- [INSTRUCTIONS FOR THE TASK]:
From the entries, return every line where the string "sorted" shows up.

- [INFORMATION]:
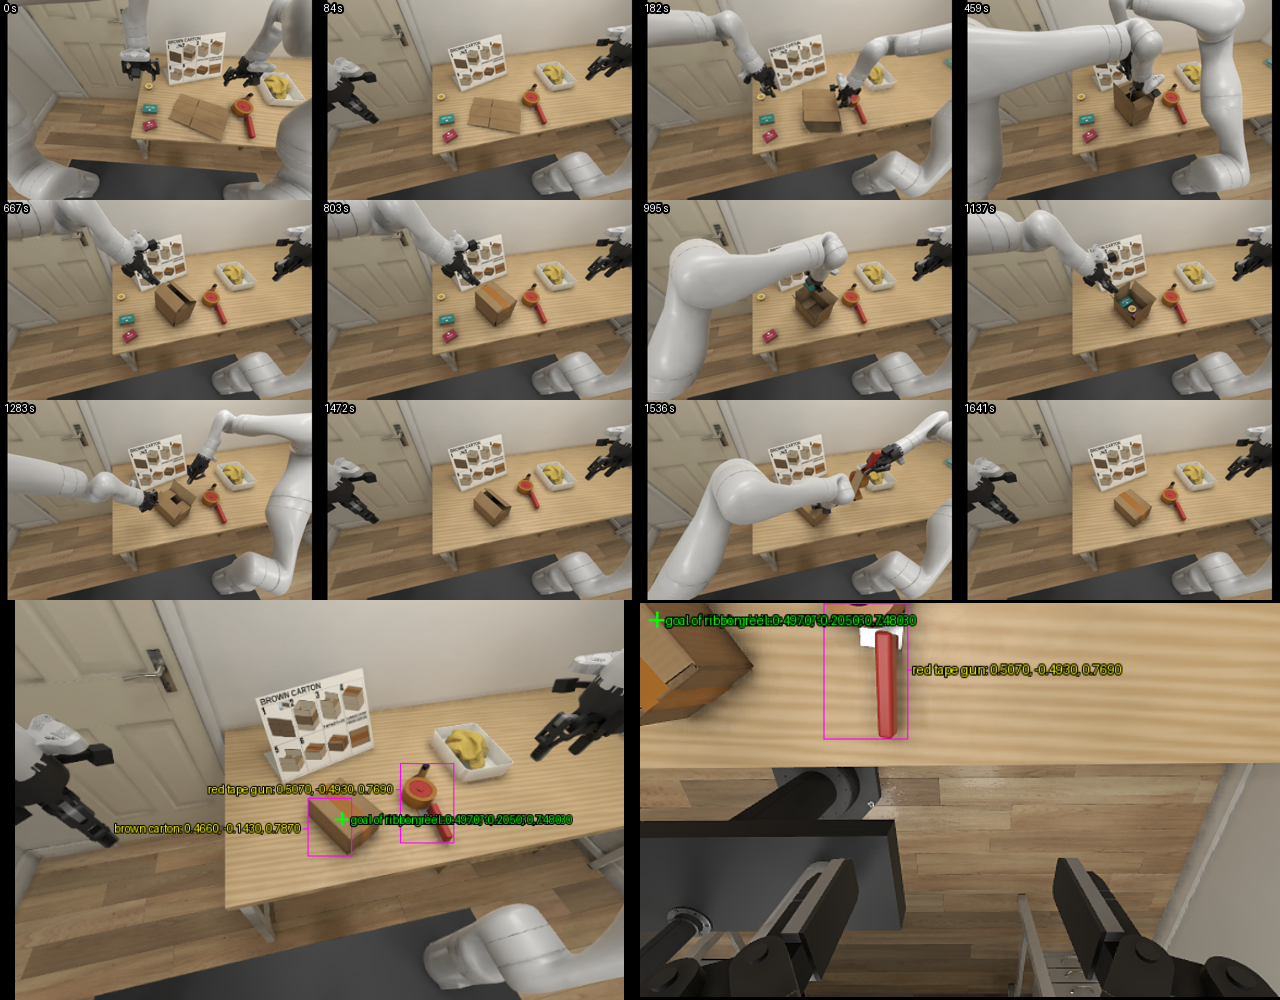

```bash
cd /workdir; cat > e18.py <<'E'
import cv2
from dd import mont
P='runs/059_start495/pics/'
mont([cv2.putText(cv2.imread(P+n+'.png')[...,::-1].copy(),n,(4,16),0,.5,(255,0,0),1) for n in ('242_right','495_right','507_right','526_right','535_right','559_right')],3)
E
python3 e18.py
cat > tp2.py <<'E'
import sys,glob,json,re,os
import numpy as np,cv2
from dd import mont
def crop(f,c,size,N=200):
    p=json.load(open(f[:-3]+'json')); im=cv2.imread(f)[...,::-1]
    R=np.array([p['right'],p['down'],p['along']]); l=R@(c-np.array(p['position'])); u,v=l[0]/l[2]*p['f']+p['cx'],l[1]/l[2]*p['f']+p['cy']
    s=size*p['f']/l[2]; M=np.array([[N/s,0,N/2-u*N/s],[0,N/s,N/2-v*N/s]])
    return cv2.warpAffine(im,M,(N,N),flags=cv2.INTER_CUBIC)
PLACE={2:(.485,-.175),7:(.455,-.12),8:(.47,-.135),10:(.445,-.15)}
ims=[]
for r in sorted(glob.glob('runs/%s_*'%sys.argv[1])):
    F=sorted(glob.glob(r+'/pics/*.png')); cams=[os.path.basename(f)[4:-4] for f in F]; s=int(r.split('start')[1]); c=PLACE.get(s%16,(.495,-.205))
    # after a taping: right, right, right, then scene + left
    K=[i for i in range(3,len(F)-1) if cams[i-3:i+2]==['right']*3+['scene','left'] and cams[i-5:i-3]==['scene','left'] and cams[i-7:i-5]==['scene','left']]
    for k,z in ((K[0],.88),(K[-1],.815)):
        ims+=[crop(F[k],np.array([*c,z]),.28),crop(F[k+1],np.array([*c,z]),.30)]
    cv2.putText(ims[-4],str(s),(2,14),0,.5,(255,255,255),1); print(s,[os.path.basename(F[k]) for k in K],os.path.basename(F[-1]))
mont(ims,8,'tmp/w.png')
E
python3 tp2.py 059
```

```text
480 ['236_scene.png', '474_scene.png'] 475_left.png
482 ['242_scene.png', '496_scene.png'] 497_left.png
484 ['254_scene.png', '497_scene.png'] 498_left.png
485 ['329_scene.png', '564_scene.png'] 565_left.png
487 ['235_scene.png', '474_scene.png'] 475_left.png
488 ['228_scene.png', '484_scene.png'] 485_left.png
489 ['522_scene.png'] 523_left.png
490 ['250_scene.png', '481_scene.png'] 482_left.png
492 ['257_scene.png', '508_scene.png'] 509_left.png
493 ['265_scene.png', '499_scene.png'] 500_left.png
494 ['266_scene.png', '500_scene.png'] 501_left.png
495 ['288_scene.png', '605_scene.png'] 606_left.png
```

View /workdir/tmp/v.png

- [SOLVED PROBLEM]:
for r in sorted(glob.glob('runs/%s_*'%sys.argv[1])):
    F=sorted(glob.glob(r+'/pics/*.png')); cams=[os.path.basename(f)[4:-4] for f in F]; s=int(r.split('start')[1]); c=PLACE.get(s%16,(.495,-.205))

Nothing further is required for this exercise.